Opinión | Miel, limón & vinagre
Michelle Obama, abogada y ex Primera Dama de Estados Unidos: Antes el parné que la gloria

Michelle Obama, durante la presentación de sus memorias por varias capitales, gira grabada en un documental. / Netflix
En Estados Unidos, la primera dama es una institución pública. Se convirtió en algo así desde principios de siglo XX, pero quedó perfectamente modelizada con la esposa (y prima en segundo grado) del presidente Franklin Delano Roosevelt, Eleanor. Crecida en el seno de la élite política de país – era también sobrina de Theodore Roosevelt –, no tardó en descubrir que su esposo le era infiel y lo seguiría siendo siempre. Es perfectamente verosímil un pacto: tú sigues con tus infidelidades si yo puedo seguir escribiendo y practicando mi activismo político.
Eleanor fue más allá. Sin ella es muy probable que su esposo hubiera abandonado la actividad política cuando en 1921 la polio lo dejó paralítico.
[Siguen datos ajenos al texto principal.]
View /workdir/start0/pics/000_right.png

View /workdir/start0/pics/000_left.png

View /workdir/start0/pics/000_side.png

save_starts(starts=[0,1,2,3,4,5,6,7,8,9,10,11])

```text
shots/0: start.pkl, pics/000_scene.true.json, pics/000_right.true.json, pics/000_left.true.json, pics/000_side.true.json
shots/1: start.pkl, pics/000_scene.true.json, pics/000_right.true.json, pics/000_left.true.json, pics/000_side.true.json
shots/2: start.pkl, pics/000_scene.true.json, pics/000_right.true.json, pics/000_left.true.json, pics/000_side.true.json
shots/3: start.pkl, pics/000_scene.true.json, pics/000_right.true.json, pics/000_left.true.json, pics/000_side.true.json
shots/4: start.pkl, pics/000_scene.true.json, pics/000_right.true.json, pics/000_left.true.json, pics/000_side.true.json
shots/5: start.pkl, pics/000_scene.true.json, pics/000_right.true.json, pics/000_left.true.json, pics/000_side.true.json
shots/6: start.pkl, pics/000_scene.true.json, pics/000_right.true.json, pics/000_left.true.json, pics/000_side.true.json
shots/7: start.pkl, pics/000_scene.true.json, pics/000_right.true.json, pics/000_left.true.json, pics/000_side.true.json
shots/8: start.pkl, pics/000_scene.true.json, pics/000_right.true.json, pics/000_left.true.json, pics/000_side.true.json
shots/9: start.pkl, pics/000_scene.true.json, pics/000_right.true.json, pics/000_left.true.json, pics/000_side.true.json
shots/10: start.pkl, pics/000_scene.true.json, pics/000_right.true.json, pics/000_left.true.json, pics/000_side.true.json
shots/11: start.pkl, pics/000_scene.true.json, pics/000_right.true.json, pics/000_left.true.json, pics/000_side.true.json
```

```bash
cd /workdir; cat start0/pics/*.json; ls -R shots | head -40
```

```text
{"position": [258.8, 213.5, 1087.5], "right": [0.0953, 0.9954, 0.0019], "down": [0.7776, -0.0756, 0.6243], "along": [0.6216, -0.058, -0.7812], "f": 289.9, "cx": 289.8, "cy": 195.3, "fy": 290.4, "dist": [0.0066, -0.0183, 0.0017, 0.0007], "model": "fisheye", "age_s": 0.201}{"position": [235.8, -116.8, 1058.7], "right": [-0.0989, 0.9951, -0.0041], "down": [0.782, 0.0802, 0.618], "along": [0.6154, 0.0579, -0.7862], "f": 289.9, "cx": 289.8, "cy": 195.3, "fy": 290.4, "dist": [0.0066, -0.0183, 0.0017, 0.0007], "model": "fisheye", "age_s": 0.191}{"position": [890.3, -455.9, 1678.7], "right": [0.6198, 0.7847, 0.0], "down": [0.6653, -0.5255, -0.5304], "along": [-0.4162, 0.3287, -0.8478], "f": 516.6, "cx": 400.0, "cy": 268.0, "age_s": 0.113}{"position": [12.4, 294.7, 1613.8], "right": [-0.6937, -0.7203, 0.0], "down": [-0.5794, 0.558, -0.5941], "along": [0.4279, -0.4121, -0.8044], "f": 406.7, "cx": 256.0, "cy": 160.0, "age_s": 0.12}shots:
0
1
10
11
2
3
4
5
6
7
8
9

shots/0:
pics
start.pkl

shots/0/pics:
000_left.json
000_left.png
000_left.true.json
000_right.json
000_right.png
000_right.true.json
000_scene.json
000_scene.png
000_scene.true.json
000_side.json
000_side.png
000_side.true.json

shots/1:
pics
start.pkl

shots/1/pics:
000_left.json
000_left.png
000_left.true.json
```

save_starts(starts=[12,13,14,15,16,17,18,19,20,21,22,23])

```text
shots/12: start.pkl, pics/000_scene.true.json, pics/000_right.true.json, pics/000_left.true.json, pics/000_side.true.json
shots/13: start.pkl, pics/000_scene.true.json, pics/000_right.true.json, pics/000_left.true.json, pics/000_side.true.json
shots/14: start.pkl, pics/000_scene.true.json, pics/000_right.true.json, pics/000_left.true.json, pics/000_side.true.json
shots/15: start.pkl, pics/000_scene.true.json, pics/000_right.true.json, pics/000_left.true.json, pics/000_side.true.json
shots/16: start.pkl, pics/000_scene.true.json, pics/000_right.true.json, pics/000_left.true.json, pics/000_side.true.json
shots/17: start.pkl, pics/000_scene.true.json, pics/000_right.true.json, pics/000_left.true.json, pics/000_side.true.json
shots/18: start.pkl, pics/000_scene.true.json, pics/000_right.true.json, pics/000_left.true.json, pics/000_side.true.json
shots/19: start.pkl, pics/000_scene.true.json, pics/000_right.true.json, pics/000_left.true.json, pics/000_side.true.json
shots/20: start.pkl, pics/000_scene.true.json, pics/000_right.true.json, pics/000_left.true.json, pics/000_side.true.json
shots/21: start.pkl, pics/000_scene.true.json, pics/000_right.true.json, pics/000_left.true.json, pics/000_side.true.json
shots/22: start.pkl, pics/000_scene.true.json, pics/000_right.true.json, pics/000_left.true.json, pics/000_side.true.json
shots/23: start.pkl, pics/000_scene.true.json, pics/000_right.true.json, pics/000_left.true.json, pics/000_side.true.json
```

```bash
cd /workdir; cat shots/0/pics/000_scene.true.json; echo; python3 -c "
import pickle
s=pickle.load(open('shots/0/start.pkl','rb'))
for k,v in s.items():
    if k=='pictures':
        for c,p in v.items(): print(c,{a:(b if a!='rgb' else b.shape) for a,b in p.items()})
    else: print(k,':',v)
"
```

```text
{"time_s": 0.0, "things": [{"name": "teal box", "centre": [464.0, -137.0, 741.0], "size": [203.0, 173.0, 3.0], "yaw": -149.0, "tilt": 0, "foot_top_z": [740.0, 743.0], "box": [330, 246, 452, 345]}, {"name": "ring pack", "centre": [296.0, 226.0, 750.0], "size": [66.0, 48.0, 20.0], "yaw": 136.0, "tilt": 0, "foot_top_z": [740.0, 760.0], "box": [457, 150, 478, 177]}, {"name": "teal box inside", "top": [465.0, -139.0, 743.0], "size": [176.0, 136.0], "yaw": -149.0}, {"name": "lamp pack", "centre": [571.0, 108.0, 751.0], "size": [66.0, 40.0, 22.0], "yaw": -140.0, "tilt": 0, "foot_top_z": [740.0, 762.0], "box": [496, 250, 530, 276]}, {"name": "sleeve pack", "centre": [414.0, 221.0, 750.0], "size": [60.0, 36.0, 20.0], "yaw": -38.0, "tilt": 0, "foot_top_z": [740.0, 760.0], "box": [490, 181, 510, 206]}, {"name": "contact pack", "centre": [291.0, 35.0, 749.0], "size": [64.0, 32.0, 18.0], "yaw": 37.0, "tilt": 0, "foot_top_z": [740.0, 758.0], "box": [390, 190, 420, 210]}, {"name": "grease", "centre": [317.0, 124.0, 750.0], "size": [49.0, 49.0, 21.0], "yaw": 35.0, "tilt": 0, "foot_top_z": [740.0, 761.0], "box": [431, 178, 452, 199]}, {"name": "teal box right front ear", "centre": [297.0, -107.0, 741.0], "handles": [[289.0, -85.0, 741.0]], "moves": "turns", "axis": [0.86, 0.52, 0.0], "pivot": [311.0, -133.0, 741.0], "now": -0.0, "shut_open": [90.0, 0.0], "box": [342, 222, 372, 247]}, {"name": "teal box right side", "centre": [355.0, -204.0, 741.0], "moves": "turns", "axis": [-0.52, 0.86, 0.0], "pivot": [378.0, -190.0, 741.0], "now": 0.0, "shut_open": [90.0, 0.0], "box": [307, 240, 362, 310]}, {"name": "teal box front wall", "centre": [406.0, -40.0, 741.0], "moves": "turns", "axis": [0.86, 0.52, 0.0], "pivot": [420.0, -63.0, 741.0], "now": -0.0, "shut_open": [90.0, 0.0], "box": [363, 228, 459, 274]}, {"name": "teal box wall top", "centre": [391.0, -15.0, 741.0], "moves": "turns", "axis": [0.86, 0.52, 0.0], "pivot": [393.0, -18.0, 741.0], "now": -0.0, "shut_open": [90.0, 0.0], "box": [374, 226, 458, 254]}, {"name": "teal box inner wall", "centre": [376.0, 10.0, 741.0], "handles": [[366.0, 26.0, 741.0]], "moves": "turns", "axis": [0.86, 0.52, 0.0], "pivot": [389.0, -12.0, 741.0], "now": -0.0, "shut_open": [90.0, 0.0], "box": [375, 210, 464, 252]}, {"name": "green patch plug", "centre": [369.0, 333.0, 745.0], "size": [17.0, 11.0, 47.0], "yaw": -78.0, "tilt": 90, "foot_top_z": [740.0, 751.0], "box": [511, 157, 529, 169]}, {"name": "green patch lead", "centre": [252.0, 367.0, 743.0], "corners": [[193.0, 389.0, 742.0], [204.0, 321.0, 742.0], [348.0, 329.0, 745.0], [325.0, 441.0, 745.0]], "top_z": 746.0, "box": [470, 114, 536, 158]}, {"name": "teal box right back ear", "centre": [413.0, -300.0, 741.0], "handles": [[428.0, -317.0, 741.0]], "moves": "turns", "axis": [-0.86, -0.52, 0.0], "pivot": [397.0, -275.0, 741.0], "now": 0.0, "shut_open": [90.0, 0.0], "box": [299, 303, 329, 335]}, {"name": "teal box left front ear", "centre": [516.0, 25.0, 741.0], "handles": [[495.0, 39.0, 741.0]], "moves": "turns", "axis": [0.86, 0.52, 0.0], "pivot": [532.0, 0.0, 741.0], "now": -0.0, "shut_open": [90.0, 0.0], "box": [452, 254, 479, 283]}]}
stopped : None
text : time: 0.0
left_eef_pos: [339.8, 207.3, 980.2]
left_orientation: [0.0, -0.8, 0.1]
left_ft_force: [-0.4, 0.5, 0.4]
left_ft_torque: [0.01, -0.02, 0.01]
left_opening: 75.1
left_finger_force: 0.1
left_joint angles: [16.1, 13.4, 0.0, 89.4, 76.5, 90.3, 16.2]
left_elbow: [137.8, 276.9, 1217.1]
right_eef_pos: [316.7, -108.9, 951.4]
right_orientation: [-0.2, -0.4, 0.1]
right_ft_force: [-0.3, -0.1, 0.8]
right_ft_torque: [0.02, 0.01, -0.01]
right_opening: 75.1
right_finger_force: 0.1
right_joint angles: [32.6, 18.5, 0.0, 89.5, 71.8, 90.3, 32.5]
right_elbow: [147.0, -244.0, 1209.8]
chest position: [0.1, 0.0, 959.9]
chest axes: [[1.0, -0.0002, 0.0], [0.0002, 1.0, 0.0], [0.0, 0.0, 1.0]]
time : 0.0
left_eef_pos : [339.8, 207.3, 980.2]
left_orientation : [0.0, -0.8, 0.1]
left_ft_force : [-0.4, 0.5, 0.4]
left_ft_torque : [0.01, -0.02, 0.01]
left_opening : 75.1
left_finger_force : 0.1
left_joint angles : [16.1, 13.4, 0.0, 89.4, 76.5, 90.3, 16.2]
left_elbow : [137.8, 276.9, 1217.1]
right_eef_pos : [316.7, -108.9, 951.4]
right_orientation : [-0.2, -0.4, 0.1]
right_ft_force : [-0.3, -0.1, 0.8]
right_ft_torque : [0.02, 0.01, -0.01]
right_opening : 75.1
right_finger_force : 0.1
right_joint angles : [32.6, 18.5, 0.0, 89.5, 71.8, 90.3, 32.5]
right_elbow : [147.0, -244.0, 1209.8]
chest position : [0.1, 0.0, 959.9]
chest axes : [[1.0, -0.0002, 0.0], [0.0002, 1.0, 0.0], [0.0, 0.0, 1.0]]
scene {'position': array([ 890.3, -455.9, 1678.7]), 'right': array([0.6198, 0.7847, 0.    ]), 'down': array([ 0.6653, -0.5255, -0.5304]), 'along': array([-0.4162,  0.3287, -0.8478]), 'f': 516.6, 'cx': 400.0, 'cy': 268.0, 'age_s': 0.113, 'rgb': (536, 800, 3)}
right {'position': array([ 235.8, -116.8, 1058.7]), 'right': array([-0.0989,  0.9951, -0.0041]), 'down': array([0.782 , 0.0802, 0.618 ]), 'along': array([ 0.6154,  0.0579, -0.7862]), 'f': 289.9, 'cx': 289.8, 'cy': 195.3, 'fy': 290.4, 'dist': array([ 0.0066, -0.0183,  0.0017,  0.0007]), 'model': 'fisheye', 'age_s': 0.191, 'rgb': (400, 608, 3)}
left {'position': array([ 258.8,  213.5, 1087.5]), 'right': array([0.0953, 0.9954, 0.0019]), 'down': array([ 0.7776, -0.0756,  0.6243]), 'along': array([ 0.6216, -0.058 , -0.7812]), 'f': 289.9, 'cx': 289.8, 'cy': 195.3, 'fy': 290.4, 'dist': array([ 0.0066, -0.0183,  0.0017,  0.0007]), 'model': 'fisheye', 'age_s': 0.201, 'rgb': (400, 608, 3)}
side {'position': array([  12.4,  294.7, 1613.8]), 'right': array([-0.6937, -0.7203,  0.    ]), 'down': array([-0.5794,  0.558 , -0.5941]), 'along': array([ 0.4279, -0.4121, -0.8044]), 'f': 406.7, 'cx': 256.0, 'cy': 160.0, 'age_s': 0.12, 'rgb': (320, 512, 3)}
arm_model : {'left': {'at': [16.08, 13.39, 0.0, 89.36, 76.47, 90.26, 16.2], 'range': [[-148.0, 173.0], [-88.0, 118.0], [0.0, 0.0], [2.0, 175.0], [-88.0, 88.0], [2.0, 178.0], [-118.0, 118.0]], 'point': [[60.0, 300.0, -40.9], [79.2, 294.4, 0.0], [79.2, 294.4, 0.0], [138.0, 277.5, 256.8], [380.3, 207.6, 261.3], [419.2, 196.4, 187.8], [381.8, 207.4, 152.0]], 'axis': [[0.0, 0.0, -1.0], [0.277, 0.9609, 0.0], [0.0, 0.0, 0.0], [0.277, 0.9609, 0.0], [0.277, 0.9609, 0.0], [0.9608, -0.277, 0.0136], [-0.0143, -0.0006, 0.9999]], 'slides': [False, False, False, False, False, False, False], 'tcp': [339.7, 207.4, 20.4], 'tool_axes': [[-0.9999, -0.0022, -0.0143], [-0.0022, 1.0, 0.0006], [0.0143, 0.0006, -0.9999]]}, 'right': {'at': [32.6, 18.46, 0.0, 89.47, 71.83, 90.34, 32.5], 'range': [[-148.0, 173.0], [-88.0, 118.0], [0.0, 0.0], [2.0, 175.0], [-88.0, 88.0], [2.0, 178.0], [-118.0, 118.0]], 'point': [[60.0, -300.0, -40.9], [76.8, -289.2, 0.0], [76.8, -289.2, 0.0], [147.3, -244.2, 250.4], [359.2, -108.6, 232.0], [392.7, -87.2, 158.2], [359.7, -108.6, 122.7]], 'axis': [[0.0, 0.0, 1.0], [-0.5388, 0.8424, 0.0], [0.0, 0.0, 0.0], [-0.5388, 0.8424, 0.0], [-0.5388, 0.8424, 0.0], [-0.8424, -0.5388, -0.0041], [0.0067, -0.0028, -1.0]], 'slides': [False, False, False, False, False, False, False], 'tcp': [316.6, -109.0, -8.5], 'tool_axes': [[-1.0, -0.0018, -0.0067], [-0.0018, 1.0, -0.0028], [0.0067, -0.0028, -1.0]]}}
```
Se transformó en uno de sus principales recursos político-electorales hasta su muerte en 1945, después de ganar cuatro elecciones presidenciales. Tras el fallecimiento de FDR, Eleanor mantuvo una intensa actividad y, entre otras cosas, fue delegada de Estados Unidos en la ONU. Fue articulista y conferenciante y gestionó astutamente sus apoyos a candidatos al Congreso y a la presidencia. Apoyó a Kennedy, pero envuelta en reservas.
Después de Eleanor Roosevelt quedó claro que debería definirse el papel protocolario de la primera dama. No es un cargo electivo ni percibe remuneración alguna. Suele encargase de asuntos o causas sociales y también se le reconoce cierta intervención en la organización de actos sociales y ceremoniales en la Casa Blanca. Por supuesto que no recauda dinero entre grandes empresas para organizar cursos universitarios o parauniversitarios. En Estados Unidos, un caso como el de Begoña Gómez sería un escándalo incomprensible. Entiéndase bien: el escándalo no derivaría de ninguna irregularidad en el trabajo de Gómez, sino de su trabajo mismo.
Michelle Obama tuvo y sigue teniendo un contraejemplo: Hillary Clinton. Su lema es que si no hace lo que hizo Hillary – a la que admira no obstante –, todo le irá bien. Fue una excelente alumna de Sociología en Princeton y se licenció en la Escuela de Derecho de Harvard, donde además obtuvo un posgrado. Casi inmediatamente comenzó a trabajar en un bufete singularmente prestigioso, Sidley & Austin. Ahí conoció a su futuro marido. Juntos se mudaron a Chicago, en cuya universidad le ofrecieron una plaza y después fue vicedecana asociada. Y sin embargo, a una jurista de prestigio, brillante gestora y obvia capacidad de trabajo, Obama no le ofreció nada distinto a lo que había hecho cualquier primera dama republicana. Michelle no quiso. A los Obama les pesaba el recuerdo espeluznante de Hillary Clinton, a la que su esposo designó presidenta de una comisión para la reforma del sistema sanitario estadounidense. La derecha y la sanidad privada crujieron a Hillary Clinton; los demócratas no la defendieron con demasiado entusiasmo. Más tarde, como candidata presidencial, perdió las elecciones frente a Donald Trump, quien la insultó hasta el delirio y anunció que la meterían en la cárcel.
Michelle Obama se decidió a impulsar campañas a favor de la integración racial, el ejercicio físico y la buena nutrición entre los niños y los adolescentes norteamericanos. Y a publicar libros que se han vendido bastante bien – especialmente su autobiografía –, escritos invariablemente por escritores de alquiler. Los que siguen fantaseando con una candidatura política para Michelle Obama se confunden. Fue una joven activista y ahora solo quiere ser una modesta millonaria que pasa sus días en su mansión en Martha’s Vineyard. Cobra casi 100.000 dólares por conferencia. Y prefiere el parné que la gloria.